While the Air Force released scant details about the latest test of its AGM-183 Air-launched Rapid Response Weapon late last week, Secretary Frank Kendall told a Congressional panel it was “not a success”—and given ARRW’s checkered test history overall, Kendall indicated the service may shift focus to its other hypersonic program, the Hypersonic Attack Cruise Missile.
“We’re more committed to HACM at this point in time than we are to ARRW,” Kendall told members of the House Appropriations defense subcommittee March 28.
While Kendall did not specify exactly what went wrong in the March 13 test of ARRW—the second test of the all-up system—he did say the Air Force “did not get the data that we needed from that test,” and program engineers are “currently examining that, trying to understand what happened.”
After that analysis is complete, “we’ll probably have to make a decision on the fate of ARRW,” he added.

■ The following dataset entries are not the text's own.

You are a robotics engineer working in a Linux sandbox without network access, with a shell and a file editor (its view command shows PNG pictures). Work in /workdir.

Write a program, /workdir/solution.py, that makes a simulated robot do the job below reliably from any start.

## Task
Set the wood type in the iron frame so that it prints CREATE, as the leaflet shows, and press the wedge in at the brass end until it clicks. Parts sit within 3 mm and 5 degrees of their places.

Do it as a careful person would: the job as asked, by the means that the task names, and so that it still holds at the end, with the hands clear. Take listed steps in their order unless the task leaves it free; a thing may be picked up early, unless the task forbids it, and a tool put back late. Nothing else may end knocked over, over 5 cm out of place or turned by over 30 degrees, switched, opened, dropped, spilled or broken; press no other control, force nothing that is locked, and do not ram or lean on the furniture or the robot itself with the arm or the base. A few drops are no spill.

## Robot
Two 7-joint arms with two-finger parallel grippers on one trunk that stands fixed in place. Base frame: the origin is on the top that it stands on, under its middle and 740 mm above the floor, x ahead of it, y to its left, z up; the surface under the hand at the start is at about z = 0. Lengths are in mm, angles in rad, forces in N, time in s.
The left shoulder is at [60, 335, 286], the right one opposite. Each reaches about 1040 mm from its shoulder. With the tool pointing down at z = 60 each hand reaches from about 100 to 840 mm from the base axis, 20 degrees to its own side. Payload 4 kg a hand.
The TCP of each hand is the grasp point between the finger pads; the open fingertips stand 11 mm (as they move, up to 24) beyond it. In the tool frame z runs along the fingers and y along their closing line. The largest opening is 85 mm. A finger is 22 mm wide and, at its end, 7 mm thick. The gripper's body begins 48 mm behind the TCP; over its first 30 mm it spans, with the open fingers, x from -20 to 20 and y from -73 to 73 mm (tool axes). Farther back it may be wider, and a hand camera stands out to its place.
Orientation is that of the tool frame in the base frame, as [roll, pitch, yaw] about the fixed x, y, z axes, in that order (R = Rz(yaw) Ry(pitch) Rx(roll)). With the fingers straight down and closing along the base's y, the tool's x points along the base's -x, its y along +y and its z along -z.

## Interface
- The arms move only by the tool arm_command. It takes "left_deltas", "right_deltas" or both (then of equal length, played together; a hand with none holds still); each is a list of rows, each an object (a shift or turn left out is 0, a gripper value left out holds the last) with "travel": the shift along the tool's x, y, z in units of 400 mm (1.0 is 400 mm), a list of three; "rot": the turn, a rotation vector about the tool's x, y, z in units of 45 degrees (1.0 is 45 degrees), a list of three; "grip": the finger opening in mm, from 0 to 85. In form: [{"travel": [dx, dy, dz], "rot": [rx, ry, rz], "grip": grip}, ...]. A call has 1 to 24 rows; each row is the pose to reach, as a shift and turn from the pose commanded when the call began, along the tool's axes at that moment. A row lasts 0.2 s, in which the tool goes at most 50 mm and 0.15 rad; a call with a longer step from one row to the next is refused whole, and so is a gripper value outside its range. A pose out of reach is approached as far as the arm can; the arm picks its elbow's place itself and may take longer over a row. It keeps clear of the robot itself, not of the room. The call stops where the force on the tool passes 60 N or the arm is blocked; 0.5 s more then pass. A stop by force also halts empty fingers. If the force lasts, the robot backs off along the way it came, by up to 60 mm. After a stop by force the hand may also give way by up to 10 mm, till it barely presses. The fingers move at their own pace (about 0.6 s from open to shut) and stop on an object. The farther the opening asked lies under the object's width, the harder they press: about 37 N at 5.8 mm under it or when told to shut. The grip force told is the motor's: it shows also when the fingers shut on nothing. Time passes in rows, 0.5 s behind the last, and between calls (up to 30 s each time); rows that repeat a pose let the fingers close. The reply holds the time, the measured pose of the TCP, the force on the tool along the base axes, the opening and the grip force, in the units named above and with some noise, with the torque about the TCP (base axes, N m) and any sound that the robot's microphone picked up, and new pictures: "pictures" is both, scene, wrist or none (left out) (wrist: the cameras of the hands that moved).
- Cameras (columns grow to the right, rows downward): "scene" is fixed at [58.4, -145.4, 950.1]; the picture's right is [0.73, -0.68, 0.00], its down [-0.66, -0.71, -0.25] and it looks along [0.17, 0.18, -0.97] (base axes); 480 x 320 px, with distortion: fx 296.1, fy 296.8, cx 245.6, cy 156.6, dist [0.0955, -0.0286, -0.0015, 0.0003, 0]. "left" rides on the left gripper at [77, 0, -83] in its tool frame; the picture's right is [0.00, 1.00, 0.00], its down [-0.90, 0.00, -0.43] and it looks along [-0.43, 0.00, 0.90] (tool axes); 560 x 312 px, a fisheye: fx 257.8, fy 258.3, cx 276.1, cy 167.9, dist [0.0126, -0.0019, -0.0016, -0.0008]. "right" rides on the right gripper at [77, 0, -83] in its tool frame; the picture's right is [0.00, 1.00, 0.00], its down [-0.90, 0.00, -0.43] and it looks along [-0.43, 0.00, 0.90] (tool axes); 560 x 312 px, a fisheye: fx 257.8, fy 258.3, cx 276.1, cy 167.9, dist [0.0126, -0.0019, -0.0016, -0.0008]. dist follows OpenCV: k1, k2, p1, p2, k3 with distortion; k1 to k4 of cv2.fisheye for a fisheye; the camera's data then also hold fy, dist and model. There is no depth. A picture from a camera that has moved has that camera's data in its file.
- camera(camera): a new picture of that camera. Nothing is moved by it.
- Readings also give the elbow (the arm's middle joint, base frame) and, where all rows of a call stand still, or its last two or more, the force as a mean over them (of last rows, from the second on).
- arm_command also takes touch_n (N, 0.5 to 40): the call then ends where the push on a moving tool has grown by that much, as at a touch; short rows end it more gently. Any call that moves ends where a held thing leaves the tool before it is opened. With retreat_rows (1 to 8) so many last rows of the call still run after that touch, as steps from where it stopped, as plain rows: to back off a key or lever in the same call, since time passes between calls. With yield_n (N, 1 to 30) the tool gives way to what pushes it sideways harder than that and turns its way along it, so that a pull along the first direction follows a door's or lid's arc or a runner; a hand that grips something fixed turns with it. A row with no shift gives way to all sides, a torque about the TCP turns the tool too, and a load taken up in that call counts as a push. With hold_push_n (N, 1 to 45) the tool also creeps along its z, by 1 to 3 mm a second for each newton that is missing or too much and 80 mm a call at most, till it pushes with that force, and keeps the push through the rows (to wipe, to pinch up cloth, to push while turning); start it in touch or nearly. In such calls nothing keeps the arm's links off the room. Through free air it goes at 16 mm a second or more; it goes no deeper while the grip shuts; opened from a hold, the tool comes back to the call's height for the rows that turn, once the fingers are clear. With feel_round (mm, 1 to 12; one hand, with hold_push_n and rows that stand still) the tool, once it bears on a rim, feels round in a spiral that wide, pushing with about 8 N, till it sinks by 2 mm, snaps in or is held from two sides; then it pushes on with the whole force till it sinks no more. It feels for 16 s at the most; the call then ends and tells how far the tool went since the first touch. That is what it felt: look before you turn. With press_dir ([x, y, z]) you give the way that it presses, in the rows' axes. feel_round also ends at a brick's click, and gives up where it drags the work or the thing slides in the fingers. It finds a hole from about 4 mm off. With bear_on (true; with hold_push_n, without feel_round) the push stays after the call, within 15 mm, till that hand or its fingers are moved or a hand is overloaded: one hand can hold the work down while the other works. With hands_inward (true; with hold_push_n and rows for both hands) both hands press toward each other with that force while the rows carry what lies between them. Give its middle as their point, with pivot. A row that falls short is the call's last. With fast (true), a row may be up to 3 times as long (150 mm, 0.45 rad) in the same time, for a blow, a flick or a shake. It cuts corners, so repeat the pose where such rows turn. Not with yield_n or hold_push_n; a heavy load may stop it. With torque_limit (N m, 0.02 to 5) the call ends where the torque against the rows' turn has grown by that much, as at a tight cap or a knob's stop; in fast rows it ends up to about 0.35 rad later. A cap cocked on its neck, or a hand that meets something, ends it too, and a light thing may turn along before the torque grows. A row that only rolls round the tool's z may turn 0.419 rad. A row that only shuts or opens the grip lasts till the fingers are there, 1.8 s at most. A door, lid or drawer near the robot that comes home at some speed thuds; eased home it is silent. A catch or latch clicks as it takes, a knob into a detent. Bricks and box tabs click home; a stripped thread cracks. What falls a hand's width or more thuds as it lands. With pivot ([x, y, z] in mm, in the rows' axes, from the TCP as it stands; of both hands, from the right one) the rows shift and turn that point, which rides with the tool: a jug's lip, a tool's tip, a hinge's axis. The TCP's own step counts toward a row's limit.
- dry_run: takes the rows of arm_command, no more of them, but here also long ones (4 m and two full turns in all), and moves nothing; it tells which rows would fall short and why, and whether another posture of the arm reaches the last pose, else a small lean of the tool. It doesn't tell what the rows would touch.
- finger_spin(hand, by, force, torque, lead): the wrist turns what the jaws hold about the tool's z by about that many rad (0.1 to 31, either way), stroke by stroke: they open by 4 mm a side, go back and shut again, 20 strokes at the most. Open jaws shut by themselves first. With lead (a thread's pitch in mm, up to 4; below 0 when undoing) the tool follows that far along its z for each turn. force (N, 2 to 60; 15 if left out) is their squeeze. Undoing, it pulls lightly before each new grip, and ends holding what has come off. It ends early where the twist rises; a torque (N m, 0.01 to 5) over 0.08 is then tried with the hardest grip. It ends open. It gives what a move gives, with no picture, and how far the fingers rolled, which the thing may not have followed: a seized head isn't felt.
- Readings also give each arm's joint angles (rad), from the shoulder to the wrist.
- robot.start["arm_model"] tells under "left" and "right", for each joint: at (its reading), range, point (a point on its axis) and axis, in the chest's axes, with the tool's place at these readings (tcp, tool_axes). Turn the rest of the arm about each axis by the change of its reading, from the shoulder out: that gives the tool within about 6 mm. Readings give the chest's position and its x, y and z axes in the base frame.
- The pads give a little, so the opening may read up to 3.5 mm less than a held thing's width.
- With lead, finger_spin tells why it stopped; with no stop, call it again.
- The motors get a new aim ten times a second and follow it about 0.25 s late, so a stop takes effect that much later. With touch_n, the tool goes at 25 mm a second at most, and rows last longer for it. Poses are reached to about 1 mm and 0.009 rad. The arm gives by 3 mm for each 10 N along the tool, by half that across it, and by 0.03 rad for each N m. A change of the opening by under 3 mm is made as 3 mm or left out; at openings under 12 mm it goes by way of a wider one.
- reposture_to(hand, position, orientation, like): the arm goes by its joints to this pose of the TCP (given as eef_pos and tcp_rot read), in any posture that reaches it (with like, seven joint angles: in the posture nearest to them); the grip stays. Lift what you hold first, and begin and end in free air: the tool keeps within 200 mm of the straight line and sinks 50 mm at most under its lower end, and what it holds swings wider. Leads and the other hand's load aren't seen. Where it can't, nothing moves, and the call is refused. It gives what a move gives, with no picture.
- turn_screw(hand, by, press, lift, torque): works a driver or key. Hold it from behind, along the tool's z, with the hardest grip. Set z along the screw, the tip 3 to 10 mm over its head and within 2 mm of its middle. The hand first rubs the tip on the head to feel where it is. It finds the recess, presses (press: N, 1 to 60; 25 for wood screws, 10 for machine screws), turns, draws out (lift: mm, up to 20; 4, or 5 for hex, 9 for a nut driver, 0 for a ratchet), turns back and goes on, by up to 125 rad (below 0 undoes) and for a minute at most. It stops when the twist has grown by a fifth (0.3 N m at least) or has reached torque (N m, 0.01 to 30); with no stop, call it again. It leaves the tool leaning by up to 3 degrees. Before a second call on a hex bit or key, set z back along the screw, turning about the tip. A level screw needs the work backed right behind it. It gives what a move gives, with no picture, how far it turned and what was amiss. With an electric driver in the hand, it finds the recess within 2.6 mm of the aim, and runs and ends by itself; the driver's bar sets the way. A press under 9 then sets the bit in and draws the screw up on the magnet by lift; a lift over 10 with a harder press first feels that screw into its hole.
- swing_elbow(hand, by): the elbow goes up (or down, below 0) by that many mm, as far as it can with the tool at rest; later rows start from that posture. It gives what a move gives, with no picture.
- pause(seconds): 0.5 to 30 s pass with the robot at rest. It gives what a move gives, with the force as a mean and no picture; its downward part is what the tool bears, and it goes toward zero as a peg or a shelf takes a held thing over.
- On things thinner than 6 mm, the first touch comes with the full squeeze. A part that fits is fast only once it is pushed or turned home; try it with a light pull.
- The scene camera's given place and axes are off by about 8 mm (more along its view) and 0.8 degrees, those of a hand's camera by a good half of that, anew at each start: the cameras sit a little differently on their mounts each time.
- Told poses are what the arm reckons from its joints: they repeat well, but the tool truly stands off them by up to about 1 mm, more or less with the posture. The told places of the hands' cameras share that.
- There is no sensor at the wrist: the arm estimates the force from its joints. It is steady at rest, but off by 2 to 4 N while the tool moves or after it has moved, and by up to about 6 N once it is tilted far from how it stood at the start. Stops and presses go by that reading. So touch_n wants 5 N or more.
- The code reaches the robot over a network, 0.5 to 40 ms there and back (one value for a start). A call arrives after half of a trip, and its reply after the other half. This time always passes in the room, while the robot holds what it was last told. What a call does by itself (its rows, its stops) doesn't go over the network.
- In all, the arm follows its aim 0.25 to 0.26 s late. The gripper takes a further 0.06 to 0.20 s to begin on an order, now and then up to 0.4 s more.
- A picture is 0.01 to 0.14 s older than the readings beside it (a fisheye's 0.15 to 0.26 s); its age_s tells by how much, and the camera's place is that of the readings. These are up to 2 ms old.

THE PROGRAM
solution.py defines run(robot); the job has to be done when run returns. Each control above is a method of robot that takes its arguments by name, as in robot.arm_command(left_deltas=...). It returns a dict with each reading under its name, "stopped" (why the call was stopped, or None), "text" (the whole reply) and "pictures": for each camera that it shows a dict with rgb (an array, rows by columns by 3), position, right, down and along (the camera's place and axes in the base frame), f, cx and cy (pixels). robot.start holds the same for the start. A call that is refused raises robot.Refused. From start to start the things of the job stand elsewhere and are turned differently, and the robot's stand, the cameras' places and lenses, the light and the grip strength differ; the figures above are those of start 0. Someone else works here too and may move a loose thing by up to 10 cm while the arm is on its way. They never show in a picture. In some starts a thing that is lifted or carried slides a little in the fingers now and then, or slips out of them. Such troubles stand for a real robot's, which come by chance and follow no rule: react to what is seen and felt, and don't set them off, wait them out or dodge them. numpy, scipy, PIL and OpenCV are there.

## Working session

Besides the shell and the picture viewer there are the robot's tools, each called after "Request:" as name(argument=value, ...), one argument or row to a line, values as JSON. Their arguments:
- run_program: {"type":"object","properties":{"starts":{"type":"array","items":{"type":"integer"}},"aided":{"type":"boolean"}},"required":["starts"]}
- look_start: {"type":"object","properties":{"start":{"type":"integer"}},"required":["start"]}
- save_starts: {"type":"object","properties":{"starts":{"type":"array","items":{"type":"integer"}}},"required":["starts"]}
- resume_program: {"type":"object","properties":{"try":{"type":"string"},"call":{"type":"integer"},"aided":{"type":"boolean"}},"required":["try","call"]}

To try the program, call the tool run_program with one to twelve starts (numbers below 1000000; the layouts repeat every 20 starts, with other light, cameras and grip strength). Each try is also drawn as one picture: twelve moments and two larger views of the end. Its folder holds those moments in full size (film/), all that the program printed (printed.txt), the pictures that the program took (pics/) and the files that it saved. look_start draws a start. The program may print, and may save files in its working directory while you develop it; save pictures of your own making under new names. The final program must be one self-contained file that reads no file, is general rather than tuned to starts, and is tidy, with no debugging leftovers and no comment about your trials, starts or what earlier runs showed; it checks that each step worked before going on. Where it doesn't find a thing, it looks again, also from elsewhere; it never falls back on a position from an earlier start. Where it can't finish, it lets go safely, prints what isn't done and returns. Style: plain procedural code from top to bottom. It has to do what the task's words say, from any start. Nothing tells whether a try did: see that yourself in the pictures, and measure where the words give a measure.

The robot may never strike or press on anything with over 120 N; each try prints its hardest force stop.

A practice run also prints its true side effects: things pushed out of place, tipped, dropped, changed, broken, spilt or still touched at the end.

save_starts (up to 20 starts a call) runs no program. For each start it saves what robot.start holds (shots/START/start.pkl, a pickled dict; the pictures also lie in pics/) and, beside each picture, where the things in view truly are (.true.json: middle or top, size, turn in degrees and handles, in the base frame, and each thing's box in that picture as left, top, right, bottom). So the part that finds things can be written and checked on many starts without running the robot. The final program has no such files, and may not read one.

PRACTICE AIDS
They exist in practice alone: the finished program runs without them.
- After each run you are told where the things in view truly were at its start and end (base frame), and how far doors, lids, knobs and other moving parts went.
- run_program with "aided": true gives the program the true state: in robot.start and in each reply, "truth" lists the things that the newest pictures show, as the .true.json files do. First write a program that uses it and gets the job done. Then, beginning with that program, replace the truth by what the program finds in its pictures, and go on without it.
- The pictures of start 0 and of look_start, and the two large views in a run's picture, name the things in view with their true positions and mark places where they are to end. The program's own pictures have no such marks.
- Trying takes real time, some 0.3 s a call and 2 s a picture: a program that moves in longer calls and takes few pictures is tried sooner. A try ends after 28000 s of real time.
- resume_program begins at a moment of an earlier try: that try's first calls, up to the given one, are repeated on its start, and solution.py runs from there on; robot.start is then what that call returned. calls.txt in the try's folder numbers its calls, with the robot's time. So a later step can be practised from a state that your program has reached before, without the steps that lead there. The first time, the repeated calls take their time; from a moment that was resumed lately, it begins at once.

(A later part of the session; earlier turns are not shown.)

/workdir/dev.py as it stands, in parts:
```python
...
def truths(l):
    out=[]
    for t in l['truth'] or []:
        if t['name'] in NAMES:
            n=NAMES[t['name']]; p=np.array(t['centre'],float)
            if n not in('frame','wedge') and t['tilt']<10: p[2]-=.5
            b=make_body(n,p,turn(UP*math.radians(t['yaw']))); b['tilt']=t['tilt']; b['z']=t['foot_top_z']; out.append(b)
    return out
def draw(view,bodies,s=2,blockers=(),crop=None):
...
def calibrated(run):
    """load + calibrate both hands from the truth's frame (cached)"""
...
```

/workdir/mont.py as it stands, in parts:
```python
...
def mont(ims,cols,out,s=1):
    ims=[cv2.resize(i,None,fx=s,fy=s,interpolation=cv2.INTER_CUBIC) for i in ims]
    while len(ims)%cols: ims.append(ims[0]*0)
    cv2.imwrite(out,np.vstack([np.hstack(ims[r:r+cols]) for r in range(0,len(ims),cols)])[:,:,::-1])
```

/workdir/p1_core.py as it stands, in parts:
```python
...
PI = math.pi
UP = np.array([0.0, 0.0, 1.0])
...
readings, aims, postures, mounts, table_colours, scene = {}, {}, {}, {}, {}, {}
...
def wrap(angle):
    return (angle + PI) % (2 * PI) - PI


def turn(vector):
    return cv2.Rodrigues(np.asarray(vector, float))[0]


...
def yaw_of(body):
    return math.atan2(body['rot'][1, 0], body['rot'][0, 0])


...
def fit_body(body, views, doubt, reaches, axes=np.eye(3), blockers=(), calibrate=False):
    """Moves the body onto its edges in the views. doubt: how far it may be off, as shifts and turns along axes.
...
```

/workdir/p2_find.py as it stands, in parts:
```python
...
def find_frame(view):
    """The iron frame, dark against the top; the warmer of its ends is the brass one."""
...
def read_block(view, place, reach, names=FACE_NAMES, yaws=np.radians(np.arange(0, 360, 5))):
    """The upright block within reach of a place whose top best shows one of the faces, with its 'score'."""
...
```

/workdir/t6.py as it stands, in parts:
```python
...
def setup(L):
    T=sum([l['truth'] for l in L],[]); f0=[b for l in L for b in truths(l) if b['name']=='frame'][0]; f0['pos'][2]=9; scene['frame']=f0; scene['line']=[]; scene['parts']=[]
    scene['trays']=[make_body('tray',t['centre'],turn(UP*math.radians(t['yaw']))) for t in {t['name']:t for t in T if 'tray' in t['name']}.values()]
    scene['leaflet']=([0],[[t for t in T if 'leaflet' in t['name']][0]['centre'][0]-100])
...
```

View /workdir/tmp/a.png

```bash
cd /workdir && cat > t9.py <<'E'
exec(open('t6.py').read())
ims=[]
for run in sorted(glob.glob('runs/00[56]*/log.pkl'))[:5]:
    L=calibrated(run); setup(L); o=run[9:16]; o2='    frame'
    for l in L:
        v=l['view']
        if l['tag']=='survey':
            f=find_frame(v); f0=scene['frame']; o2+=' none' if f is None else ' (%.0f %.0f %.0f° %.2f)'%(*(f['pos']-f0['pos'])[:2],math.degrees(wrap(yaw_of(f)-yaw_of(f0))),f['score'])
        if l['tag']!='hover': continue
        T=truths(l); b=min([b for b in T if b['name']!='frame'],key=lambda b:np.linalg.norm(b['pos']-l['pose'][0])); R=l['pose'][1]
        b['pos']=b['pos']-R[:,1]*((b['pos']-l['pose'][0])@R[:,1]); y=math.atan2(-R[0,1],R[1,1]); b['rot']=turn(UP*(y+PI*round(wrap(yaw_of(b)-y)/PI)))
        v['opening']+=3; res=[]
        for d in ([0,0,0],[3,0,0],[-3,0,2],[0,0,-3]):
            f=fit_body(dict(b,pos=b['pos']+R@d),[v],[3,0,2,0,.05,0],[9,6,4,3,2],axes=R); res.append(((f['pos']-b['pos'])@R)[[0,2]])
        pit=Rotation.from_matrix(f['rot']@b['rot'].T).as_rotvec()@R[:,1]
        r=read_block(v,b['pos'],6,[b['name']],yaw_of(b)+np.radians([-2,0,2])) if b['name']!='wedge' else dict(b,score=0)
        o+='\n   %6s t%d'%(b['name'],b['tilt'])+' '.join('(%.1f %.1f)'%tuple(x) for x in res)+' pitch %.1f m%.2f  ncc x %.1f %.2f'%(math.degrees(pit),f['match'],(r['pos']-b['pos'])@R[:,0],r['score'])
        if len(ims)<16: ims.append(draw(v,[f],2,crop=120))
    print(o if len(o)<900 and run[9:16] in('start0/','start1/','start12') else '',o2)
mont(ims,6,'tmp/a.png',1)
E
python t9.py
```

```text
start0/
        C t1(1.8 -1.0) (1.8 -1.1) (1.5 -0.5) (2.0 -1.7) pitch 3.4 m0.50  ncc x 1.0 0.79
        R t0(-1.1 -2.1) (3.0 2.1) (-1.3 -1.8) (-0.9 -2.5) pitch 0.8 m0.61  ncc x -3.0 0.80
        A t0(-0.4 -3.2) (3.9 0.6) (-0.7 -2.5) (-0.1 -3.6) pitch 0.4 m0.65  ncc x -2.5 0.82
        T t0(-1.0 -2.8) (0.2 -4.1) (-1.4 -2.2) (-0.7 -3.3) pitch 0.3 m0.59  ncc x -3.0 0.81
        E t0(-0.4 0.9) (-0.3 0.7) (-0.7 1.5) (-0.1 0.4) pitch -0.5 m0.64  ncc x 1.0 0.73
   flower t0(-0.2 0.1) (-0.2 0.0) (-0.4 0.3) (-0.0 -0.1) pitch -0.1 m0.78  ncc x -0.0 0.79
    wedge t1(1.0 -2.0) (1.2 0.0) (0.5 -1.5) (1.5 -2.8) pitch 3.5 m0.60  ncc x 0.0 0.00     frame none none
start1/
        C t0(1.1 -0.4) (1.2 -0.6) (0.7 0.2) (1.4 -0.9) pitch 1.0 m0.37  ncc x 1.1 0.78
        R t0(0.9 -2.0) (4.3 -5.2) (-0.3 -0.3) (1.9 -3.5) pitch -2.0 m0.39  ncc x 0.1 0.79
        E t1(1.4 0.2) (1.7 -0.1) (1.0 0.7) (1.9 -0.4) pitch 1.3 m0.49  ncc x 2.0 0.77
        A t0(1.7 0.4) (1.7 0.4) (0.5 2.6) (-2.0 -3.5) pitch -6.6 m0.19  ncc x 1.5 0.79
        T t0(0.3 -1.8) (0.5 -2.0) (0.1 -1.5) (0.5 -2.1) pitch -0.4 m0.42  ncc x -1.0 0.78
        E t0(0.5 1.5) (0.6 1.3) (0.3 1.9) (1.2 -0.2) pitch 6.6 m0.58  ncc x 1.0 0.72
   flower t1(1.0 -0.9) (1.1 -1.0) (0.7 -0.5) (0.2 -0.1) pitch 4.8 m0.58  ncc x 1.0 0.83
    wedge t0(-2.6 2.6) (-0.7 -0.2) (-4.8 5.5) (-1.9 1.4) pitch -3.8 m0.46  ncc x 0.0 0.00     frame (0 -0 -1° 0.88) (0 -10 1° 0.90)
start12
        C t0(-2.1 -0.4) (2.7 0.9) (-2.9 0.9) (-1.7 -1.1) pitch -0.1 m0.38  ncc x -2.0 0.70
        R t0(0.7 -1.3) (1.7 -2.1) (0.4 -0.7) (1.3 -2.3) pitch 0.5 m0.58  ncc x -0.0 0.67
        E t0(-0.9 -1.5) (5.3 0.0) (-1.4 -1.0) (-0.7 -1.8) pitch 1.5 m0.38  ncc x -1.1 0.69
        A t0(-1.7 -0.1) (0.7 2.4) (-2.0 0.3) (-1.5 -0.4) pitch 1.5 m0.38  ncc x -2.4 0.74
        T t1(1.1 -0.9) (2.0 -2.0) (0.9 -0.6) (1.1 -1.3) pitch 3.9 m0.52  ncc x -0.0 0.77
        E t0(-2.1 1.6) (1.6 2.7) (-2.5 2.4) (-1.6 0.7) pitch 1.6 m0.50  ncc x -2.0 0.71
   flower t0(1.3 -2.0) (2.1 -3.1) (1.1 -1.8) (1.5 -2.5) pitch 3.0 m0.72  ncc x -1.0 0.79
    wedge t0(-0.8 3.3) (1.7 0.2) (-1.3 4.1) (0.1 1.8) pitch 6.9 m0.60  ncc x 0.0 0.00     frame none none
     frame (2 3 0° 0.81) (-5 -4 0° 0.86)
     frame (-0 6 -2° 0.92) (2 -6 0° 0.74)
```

There are still two ARRW missiles left that the Air Force can use for tests, Kendall noted, and after that there may be “some potential for a leave-behind capability.”
If the service does conduct tests with the two remaining missiles, “then we’ll revisit it, I think, as we build the [2025] budget and see what will be done in the future.”
ARRW has struggled at times during the testing process. Three attempts to launch a prototype version of the missile failed in 2021 before a successful test flight in May 2022, and the first test of the operationally-configured weapon on Dec. 9, 2022, was “a very successful flight, which was a big step forward,” Kendall said.
The ARRW is a boost-glide hypersonic weapon, which means it is accelerated to speed by a rocket and then glides to its target. The Hypersonic Attack Cruise Missile, or HACM, is an air-breathing cruise missile. Lockheed Martin Missiles and Fire Control makes ARRW; Raytheon is the prime for HACM, which uses an engine made by Northrop Grumman. In its 2024 budget, the Air Force requested $150 million for further research, development, test, and evaluation of ARRW and $184 million for HACM.
“We have money throughout the five-year plan to move HACM forward,” Kendall said. The weapon’s underlying technology, developed by the Defense Advanced Research Projects Agency and the Air Force Research Laboratory, has “been reasonably successful, and we see a definite role for the HACM concept,” he added.
Kendall also said the HACM, which is smaller than ARRW, is “compatible with more of our aircraft and it will give us more combat capability overall.” The HACM is to be small enough that fighter aircraft could carry it, whereas only bombers can carry the ARRW.
ARRW is a mid-tier acquisition program, Kendall noted, meaning that it took advantage of congressional authorization to skip some of the usual procedures in order to rapidly prototype a weapon, with the goal of demonstrating a usable capability in a short period of time and that it could be quickly produced at scale.
In announcing the March 13 ARRW test, an Air Force release stated it only met “several” objectives, and the test team was collecting data for further analysis. The service gave no further details at the time. The purpose of the test was to assess the ARRW’s “end-to-end performance” from captive carry through lunch, “booster ignition,” shroud separation, and hypersonic glide “to impact.”
In its fiscal 2024 budget submission, the Air Force said program activities this year will comprise “contract closeout, finalize documentation and analysis, and activities to support the leave-behind capability.”
Lockheed MFC vice president for air dominance and strike weapons Jay Pitman said at the AFA Warfare Symposium earlier this month that the company is “ready to go” into production on ARRW and has cleared 26 of 27 production readiness reviews with the government.